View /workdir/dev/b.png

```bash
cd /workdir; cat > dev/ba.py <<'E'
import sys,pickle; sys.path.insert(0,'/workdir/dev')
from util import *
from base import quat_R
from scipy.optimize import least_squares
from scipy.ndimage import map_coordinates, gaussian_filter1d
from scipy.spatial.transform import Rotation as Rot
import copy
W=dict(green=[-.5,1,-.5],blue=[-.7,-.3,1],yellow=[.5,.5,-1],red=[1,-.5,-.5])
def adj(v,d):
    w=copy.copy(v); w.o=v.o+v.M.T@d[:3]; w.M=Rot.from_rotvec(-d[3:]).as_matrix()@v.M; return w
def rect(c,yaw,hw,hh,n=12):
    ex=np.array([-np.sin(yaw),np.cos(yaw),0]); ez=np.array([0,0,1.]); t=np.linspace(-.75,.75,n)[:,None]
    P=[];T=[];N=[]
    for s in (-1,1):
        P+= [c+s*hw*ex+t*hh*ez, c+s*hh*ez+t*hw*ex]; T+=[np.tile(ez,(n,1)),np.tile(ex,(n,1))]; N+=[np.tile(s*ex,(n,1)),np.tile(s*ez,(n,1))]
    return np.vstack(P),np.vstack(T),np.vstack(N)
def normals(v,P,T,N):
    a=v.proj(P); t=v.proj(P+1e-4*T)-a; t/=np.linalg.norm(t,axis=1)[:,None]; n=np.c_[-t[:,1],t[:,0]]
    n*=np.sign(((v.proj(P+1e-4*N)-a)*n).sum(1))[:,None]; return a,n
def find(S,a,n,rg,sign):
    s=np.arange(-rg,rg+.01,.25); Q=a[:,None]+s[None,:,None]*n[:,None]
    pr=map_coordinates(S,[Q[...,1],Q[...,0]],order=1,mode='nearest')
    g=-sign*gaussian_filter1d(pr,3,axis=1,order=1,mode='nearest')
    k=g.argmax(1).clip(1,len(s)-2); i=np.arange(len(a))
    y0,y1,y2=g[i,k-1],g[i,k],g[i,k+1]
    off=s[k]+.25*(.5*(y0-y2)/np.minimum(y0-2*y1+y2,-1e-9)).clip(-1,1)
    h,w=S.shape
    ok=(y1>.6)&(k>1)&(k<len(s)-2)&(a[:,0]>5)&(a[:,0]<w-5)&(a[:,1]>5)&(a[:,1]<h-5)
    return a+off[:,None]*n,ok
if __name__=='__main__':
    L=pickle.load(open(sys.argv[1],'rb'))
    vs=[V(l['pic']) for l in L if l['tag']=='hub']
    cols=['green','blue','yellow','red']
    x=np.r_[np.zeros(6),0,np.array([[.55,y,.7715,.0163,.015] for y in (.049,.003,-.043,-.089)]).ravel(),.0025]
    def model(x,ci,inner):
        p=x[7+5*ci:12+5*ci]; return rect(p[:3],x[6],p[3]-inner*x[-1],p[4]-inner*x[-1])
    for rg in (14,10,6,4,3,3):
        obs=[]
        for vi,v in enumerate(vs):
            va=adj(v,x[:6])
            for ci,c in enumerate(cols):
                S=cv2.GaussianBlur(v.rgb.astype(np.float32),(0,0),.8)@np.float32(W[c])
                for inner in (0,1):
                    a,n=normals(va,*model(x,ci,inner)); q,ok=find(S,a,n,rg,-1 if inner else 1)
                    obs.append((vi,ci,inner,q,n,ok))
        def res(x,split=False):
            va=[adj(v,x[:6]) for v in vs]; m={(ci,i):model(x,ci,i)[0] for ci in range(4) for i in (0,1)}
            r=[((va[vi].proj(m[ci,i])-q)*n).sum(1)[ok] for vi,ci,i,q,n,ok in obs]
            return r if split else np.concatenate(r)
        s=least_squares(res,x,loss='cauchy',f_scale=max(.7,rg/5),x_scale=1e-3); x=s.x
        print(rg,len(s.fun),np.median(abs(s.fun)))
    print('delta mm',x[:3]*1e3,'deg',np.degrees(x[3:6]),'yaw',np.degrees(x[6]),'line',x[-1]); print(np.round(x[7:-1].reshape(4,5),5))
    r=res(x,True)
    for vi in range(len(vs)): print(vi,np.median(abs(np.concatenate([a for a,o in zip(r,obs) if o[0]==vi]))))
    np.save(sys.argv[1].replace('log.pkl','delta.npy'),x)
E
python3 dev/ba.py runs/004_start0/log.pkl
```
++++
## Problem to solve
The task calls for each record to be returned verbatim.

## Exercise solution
View /workdir/dev/b.png

```bash
cd /workdir; cat > dev/ba.py <<'E'
import sys,pickle; sys.path.insert(0,'/workdir/dev')
from util import *
from base import quat_R
from scipy.optimize import least_squares
from scipy.ndimage import map_coordinates, gaussian_filter1d
from scipy.spatial.transform import Rotation as Rot
import copy
W=dict(green=[-.5,1,-.5],blue=[-.7,-.3,1],yellow=[.5,.5,-1],red=[1,-.5,-.5])
def adj(v,d):
    w=copy.copy(v); w.o=v.o+v.M.T@d[:3]; w.M=Rot.from_rotvec(-d[3:]).as_matrix()@v.M; return w
def rect(c,yaw,hw,hh,n=12):
    ex=np.array([-np.sin(yaw),np.cos(yaw),0]); ez=np.array([0,0,1.]); t=np.linspace(-.75,.75,n)[:,None]
    P=[];T=[];N=[]
    for s in (-1,1):
        P+= [c+s*hw*ex+t*hh*ez, c+s*hh*ez+t*hw*ex]; T+=[np.tile(ez,(n,1)),np.tile(ex,(n,1))]; N+=[np.tile(s*ex,(n,1)),np.tile(s*ez,(n,1))]
    return np.vstack(P),np.vstack(T),np.vstack(N)
def normals(v,P,T,N):
    a=v.proj(P); t=v.proj(P+1e-4*T)-a; t/=np.linalg.norm(t,axis=1)[:,None]; n=np.c_[-t[:,1],t[:,0]]
    n*=np.sign(((v.proj(P+1e-4*N)-a)*n).sum(1))[:,None]; return a,n
def find(S,a,n,rg,sign):
    s=np.arange(-rg,rg+.01,.25); Q=a[:,None]+s[None,:,None]*n[:,None]
    pr=map_coordinates(S,[Q[...,1],Q[...,0]],order=1,mode='nearest')
    g=-sign*gaussian_filter1d(pr,3,axis=1,order=1,mode='nearest')
    k=g.argmax(1).clip(1,len(s)-2); i=np.arange(len(a))
    y0,y1,y2=g[i,k-1],g[i,k],g[i,k+1]
    off=s[k]+.25*(.5*(y0-y2)/np.minimum(y0-2*y1+y2,-1e-9)).clip(-1,1)
    h,w=S.shape
    ok=(y1>.6)&(k>1)&(k<len(s)-2)&(a[:,0]>5)&(a[:,0]<w-5)&(a[:,1]>5)&(a[:,1]<h-5)
    return a+off[:,None]*n,ok
if __name__=='__main__':
    L=pickle.load(open(sys.argv[1],'rb'))
    vs=[V(l['pic']) for l in L if l['tag']=='hub']
    cols=['green','blue','yellow','red']
    x=np.r_[np.zeros(6),0,np.array([[.55,y,.7715,.0163,.015] for y in (.049,.003,-.043,-.089)]).ravel(),.0025]
    def model(x,ci,inner):
        p=x[7+5*ci:12+5*ci]; return rect(p[:3],x[6],p[3]-inner*x[-1],p[4]-inner*x[-1])
    for rg in (14,10,6,4,3,3):
        obs=[]
        for vi,v in enumerate(vs):
            va=adj(v,x[:6])
            for ci,c in enumerate(cols):
                S=cv2.GaussianBlur(v.rgb.astype(np.float32),(0,0),.8)@np.float32(W[c])
                for inner in (0,1):
                    a,n=normals(va,*model(x,ci,inner)); q,ok=find(S,a,n,rg,-1 if inner else 1)
                    obs.append((vi,ci,inner,q,n,ok))
        def res(x,split=False):
            va=[adj(v,x[:6]) for v in vs]; m={(ci,i):model(x,ci,i)[0] for ci in range(4) for i in (0,1)}
            r=[((va[vi].proj(m[ci,i])-q)*n).sum(1)[ok] for vi,ci,i,q,n,ok in obs]
            return r if split else np.concatenate(r)
        s=least_squares(res,x,loss='cauchy',f_scale=max(.7,rg/5),x_scale=1e-3); x=s.x
        print(rg,len(s.fun),np.median(abs(s.fun)))
    print('delta mm',x[:3]*1e3,'deg',np.degrees(x[3:6]),'yaw',np.degrees(x[6]),'line',x[-1]); print(np.round(x[7:-1].reshape(4,5),5))
    r=res(x,True)
    for vi in range(len(vs)): print(vi,np.median(abs(np.concatenate([a for a,o in zip(r,obs) if o[0]==vi]))))
    np.save(sys.argv[1].replace('log.pkl','delta.npy'),x)
E
python3 dev/ba.py runs/004_start0/log.pkl
```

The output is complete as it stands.